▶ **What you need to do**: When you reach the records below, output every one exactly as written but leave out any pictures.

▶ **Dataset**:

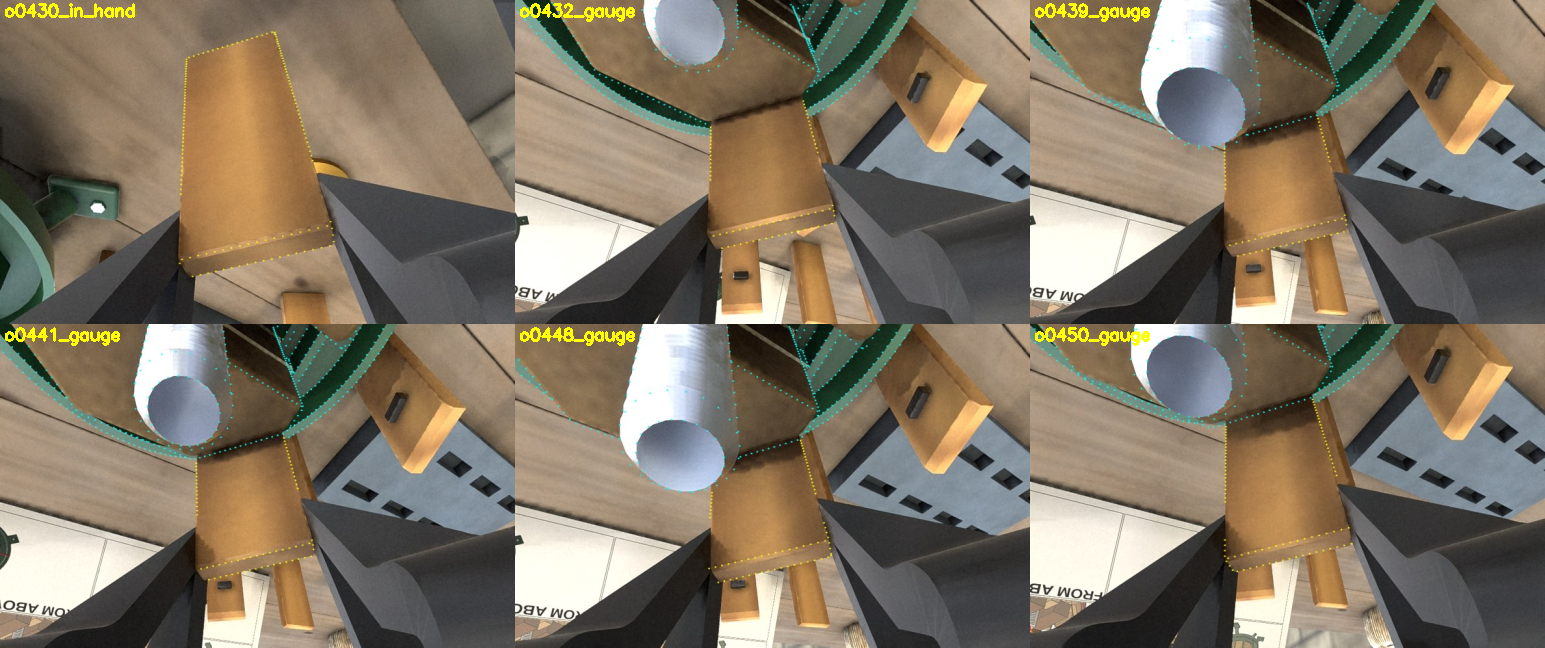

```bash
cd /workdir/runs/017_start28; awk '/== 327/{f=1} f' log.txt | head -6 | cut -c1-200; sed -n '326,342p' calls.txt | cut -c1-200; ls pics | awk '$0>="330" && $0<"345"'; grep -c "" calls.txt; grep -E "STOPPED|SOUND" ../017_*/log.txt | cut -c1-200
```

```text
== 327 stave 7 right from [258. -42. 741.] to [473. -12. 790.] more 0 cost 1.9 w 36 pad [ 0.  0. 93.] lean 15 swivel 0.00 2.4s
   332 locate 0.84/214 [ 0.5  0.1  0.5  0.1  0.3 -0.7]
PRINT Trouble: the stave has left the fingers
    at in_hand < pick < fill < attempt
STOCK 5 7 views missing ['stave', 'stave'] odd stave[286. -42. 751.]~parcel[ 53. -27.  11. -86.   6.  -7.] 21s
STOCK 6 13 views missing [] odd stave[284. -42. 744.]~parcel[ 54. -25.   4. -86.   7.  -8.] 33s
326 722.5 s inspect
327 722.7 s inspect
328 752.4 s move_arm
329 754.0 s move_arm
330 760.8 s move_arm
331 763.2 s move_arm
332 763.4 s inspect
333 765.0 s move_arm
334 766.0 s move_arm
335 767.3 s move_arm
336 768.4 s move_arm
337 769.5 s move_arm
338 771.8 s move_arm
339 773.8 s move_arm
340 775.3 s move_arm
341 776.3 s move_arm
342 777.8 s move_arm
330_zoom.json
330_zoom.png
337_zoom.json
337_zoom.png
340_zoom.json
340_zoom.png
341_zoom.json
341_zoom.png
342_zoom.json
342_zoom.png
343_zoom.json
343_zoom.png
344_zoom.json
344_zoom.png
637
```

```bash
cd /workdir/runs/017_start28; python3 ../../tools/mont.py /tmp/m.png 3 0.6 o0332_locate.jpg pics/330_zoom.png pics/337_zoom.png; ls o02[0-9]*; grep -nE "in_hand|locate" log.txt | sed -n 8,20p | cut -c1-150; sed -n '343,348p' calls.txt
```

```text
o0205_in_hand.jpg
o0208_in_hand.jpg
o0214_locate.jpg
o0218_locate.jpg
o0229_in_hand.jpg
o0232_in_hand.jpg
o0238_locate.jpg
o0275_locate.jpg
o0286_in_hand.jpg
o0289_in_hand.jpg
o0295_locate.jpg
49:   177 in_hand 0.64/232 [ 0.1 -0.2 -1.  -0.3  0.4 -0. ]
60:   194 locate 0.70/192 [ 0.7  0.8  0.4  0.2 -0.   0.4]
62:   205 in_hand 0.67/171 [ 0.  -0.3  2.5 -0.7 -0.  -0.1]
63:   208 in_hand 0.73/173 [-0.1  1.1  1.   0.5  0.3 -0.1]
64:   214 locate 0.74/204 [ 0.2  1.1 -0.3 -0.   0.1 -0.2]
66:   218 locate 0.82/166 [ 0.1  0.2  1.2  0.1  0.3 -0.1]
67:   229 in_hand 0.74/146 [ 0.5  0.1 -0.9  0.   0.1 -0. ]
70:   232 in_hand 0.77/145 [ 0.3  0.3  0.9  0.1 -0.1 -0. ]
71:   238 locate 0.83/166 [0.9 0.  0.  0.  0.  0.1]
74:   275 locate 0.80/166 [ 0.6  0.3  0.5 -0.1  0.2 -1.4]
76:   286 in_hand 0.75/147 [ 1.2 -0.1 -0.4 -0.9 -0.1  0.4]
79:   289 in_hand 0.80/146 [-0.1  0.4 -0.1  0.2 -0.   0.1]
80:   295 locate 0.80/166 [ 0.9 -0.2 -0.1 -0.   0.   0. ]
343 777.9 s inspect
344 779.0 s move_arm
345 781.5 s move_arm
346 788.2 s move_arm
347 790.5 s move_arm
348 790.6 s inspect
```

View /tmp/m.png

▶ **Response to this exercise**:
```bash
cd /workdir/runs/017_start28; awk '/== 327/{f=1} f' log.txt | head -6 | cut -c1-200; sed -n '326,342p' calls.txt | cut -c1-200; ls pics | awk '$0>="330" && $0<"345"'; grep -c "" calls.txt; grep -E "STOPPED|SOUND" ../017_*/log.txt | cut -c1-200
```

```text
== 327 stave 7 right from [258. -42. 741.] to [473. -12. 790.] more 0 cost 1.9 w 36 pad [ 0.  0. 93.] lean 15 swivel 0.00 2.4s
   332 locate 0.84/214 [ 0.5  0.1  0.5  0.1  0.3 -0.7]
PRINT Trouble: the stave has left the fingers
    at in_hand < pick < fill < attempt
STOCK 5 7 views missing ['stave', 'stave'] odd stave[286. -42. 751.]~parcel[ 53. -27.  11. -86.   6.  -7.] 21s
STOCK 6 13 views missing [] odd stave[284. -42. 744.]~parcel[ 54. -25.   4. -86.   7.  -8.] 33s
326 722.5 s inspect
327 722.7 s inspect
328 752.4 s move_arm
329 754.0 s move_arm
330 760.8 s move_arm
331 763.2 s move_arm
332 763.4 s inspect
333 765.0 s move_arm
334 766.0 s move_arm
335 767.3 s move_arm
336 768.4 s move_arm
337 769.5 s move_arm
338 771.8 s move_arm
339 773.8 s move_arm
340 775.3 s move_arm
341 776.3 s move_arm
342 777.8 s move_arm
330_zoom.json
330_zoom.png
337_zoom.json
337_zoom.png
340_zoom.json
340_zoom.png
341_zoom.json
341_zoom.png
342_zoom.json
342_zoom.png
343_zoom.json
343_zoom.png
344_zoom.json
344_zoom.png
637
```

```bash
cd /workdir/runs/017_start28; python3 ../../tools/mont.py /tmp/m.png 3 0.6 o0332_locate.jpg pics/330_zoom.png pics/337_zoom.png; ls o02[0-9]*; grep -nE "in_hand|locate" log.txt | sed -n 8,20p | cut -c1-150; sed -n '343,348p' calls.txt
```

```text
o0205_in_hand.jpg
o0208_in_hand.jpg
o0214_locate.jpg
o0218_locate.jpg
o0229_in_hand.jpg
o0232_in_hand.jpg
o0238_locate.jpg
o0275_locate.jpg
o0286_in_hand.jpg
o0289_in_hand.jpg
o0295_locate.jpg
49:   177 in_hand 0.64/232 [ 0.1 -0.2 -1.  -0.3  0.4 -0. ]
60:   194 locate 0.70/192 [ 0.7  0.8  0.4  0.2 -0.   0.4]
62:   205 in_hand 0.67/171 [ 0.  -0.3  2.5 -0.7 -0.  -0.1]
63:   208 in_hand 0.73/173 [-0.1  1.1  1.   0.5  0.3 -0.1]
64:   214 locate 0.74/204 [ 0.2  1.1 -0.3 -0.   0.1 -0.2]
66:   218 locate 0.82/166 [ 0.1  0.2  1.2  0.1  0.3 -0.1]
67:   229 in_hand 0.74/146 [ 0.5  0.1 -0.9  0.   0.1 -0. ]
70:   232 in_hand 0.77/145 [ 0.3  0.3  0.9  0.1 -0.1 -0. ]
71:   238 locate 0.83/166 [0.9 0.  0.  0.  0.  0.1]
74:   275 locate 0.80/166 [ 0.6  0.3  0.5 -0.1  0.2 -1.4]
76:   286 in_hand 0.75/147 [ 1.2 -0.1 -0.4 -0.9 -0.1  0.4]
79:   289 in_hand 0.80/146 [-0.1  0.4 -0.1  0.2 -0.   0.1]
80:   295 locate 0.80/166 [ 0.9 -0.2 -0.1 -0.   0.   0. ]
343 777.9 s inspect
344 779.0 s move_arm
345 781.5 s move_arm
346 788.2 s move_arm
347 790.5 s move_arm
348 790.6 s inspect
```

View /tmp/m.png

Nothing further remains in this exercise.